Next Exercises


Having implemented your first concept exercise, the next few exercises should build on that.

We like to have three to five exercises that have no prerequisites other than the basics concept.

Good options are the core primitives or data types of your language. E.g. booleans, basic numeric types, strings, and atoms.

It's worth checking other tracks' concept exercises to see if there are any that are appropriate for your track.

Note that introducing a concept doesn't mean that you need to explain it fully in all its glory. You can always defer complexity. The language might have a dozen different numeric types that are useful in different scenarios. The exercise can simply mention that there are others while introducing only the most commonly used integer type and most commonly used floating-point type.

Some core data types are too complex to introduce directly.
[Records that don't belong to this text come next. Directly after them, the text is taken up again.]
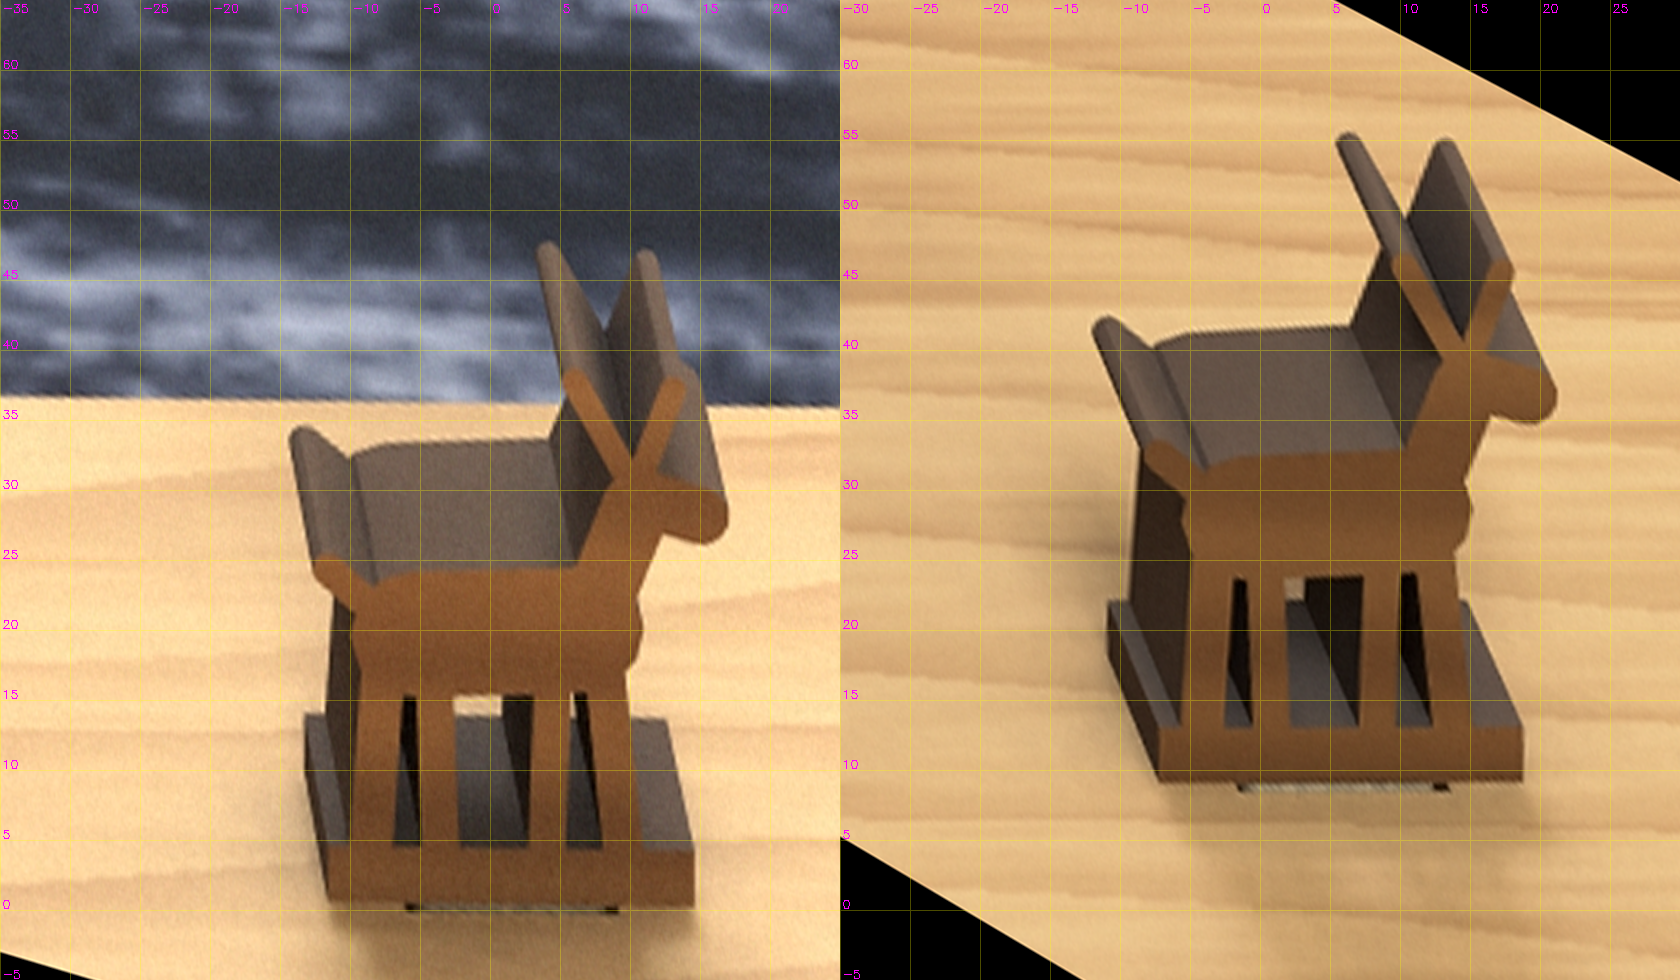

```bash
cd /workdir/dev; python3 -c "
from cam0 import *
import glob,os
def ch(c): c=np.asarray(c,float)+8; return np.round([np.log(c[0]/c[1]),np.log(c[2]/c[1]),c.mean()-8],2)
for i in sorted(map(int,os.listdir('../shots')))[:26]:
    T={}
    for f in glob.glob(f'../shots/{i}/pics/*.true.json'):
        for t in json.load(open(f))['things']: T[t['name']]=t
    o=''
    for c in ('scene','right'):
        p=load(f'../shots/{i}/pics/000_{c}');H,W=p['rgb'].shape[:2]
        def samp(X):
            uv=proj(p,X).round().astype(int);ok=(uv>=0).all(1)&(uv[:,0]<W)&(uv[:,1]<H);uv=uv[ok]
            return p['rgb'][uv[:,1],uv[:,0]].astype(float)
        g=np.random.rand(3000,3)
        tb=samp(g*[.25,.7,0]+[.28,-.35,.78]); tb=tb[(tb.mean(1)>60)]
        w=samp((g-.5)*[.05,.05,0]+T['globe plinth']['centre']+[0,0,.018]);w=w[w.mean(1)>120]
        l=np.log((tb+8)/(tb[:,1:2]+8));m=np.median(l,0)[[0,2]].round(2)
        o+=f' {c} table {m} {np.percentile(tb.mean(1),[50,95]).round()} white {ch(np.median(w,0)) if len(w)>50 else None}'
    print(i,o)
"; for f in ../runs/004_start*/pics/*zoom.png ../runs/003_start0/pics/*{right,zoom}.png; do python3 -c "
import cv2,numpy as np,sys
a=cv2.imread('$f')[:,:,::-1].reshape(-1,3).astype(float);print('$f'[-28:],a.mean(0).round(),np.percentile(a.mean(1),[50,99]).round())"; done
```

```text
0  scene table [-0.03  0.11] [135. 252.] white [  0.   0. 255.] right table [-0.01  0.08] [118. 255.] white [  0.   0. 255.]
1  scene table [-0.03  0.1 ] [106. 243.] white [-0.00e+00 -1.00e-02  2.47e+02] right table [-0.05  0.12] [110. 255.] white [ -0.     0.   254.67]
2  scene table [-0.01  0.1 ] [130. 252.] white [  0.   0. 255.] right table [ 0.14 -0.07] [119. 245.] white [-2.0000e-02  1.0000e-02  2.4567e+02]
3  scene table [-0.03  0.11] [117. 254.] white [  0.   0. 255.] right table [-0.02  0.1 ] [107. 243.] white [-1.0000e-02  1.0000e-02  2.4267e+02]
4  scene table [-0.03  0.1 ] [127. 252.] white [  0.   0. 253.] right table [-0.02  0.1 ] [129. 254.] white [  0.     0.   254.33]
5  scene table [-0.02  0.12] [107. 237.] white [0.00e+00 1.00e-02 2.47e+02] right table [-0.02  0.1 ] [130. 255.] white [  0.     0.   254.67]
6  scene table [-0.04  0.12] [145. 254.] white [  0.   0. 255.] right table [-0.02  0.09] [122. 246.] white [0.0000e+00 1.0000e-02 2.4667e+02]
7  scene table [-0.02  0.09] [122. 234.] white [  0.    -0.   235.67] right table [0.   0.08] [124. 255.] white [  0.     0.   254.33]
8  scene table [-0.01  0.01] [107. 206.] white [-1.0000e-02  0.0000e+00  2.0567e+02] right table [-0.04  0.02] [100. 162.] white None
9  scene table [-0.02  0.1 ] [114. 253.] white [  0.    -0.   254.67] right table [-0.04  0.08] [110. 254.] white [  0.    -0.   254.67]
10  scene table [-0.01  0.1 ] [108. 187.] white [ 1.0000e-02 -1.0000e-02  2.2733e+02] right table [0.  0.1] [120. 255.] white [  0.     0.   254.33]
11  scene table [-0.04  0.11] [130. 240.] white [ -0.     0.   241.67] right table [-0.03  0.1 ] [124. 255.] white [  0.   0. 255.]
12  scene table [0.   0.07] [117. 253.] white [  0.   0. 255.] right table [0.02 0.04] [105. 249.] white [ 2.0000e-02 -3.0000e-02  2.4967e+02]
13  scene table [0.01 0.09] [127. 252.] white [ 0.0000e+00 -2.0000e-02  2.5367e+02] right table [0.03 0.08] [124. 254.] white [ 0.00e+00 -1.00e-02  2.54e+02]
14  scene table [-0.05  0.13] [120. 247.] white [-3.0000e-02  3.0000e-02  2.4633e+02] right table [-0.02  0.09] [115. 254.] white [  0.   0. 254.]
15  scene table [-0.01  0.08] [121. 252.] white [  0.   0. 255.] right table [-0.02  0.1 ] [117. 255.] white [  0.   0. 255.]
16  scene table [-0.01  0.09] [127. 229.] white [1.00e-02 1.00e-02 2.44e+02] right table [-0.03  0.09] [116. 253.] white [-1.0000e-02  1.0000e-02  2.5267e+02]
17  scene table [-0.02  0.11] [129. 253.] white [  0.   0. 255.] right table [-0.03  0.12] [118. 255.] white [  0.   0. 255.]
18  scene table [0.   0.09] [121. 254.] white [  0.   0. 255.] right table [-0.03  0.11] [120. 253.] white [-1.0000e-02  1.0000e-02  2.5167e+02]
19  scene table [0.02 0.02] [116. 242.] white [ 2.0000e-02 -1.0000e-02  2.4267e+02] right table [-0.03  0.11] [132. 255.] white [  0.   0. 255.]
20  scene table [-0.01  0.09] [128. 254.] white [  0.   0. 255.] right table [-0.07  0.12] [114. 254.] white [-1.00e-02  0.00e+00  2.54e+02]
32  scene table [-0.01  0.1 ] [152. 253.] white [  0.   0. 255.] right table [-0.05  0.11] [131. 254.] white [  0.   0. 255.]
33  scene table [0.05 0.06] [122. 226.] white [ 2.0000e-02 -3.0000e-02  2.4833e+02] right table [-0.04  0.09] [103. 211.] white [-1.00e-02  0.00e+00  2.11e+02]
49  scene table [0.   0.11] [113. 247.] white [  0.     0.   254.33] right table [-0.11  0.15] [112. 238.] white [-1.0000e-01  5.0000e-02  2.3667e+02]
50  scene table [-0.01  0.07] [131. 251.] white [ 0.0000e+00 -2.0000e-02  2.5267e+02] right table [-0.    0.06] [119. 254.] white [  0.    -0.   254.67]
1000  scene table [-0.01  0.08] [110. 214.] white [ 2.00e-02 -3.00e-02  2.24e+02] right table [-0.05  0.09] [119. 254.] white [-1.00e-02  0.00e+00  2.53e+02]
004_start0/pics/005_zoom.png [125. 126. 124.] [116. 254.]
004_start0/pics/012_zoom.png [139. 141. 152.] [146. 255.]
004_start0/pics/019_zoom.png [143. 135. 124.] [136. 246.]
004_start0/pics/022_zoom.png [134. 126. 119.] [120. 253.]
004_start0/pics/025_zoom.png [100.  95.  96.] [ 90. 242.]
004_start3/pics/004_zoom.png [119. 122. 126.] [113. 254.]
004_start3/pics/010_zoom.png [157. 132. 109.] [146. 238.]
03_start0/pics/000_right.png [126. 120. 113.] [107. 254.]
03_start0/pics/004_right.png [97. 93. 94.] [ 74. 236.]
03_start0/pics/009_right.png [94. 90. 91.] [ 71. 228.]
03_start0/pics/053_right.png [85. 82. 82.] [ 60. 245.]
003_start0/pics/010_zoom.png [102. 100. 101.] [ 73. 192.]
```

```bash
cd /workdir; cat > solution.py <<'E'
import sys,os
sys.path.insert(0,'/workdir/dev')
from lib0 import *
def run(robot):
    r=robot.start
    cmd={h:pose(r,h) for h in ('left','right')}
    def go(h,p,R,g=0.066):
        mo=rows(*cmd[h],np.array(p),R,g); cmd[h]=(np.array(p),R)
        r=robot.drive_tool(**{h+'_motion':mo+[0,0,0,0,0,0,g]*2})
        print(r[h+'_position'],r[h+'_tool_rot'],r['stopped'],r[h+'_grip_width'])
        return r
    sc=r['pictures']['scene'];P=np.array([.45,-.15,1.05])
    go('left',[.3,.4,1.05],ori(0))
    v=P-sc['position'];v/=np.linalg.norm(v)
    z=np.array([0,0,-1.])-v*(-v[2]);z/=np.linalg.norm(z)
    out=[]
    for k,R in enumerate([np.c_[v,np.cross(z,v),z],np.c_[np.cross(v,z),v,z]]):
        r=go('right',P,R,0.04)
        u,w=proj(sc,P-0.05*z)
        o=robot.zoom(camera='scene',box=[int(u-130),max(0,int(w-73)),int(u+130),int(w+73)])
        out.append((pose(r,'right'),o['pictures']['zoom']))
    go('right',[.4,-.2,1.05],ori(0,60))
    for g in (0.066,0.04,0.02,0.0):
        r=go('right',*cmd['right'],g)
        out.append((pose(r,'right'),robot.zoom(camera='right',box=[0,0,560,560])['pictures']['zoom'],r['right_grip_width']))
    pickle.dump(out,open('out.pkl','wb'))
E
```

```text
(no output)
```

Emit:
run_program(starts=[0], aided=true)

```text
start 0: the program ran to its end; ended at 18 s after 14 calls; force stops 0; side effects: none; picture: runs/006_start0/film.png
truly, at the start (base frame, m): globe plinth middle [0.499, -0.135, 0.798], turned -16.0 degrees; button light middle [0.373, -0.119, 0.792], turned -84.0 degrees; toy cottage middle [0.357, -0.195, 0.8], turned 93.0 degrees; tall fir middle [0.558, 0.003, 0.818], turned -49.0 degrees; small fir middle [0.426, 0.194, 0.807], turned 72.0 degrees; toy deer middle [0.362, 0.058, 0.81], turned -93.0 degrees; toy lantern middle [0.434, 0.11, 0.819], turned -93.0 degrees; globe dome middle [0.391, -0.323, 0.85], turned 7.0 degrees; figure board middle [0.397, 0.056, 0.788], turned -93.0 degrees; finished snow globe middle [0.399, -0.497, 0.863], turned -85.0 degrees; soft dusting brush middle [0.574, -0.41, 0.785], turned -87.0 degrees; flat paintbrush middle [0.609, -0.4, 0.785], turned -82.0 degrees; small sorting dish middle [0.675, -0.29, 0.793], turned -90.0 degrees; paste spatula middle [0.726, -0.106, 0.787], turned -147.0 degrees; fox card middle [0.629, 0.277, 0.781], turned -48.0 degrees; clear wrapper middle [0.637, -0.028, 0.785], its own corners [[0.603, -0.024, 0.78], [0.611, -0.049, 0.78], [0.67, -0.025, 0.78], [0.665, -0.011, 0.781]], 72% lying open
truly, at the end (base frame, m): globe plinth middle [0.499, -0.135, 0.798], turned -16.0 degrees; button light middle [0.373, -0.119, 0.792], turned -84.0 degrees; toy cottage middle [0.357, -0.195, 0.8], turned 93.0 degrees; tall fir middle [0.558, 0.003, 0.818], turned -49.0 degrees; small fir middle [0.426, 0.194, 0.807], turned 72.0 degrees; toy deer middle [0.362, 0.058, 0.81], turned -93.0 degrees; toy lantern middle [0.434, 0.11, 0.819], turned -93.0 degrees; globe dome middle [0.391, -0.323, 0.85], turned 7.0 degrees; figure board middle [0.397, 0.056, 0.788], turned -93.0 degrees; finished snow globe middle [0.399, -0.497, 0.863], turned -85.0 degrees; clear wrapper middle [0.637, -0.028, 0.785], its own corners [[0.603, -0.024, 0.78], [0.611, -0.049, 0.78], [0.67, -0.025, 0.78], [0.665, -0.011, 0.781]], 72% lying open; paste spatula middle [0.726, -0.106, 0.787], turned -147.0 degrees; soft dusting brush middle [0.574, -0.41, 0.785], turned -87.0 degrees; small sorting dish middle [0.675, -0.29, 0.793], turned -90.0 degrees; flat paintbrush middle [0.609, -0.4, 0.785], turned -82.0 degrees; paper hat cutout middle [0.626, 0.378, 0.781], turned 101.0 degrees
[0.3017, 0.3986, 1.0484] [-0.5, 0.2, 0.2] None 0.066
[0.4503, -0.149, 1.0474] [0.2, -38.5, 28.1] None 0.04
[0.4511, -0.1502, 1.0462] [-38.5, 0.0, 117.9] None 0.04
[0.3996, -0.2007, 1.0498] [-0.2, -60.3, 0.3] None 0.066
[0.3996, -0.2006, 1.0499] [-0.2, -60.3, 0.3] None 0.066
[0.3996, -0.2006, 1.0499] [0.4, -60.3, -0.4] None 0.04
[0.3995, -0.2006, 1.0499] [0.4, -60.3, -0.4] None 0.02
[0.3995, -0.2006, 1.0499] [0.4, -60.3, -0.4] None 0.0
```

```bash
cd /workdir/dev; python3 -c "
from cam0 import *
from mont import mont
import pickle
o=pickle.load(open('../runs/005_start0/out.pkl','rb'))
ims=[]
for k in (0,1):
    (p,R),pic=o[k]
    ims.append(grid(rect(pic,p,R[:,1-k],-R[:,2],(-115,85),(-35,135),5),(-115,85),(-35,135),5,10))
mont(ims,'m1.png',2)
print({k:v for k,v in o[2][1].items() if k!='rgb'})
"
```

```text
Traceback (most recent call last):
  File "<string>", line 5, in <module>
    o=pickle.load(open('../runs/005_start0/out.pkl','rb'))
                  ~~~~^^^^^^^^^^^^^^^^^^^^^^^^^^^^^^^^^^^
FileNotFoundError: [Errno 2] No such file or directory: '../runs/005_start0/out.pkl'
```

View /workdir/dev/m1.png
For example strings might be lists of chars. In such a case you would need to defer the introduction of strings, and design a concept exercise for chars and another for lists. Then you can add an exercise for strings that has both of those exercises as prerequisites.

Sometimes while working on an exercise you will realize that it's more complex than you expected. That's totally fine. Make a note of the concept that needs to be taught as a prerequisite. Then pretend that such an exercise exists, and finish the exercise you're working on with that simplification in mind. Then go back and create a new exercise for the prerequisite concept. Remember to mark the exercise as wip until the prerequisite exercise has been added.

Another thing that can happen at this point is that you find that you have cyclical dependencies. You need to introduce two concept, but each concept relies on the other. In this case you may be able to use a stub. Then you can explain that the dependent concept exists, but reassure them that they don't need to understand it yet. Another option would be to give a bare minimum of an introduction, enough for the student to get past the hurdle, while reassuring that the concept will be covered in more depth later.

Foregone exercises

If you choose not to implement an exercise because it doesn't fit your track (e.g. a low-level exercise for a high-level track), please mark it as foregone. To do so, add the exercise's slug to the exercises.foregone array in your track's config.json file.

Besides making your choice to not implement an exercise explicit, any tooling (such as configlet) will also ignore foregone exercises.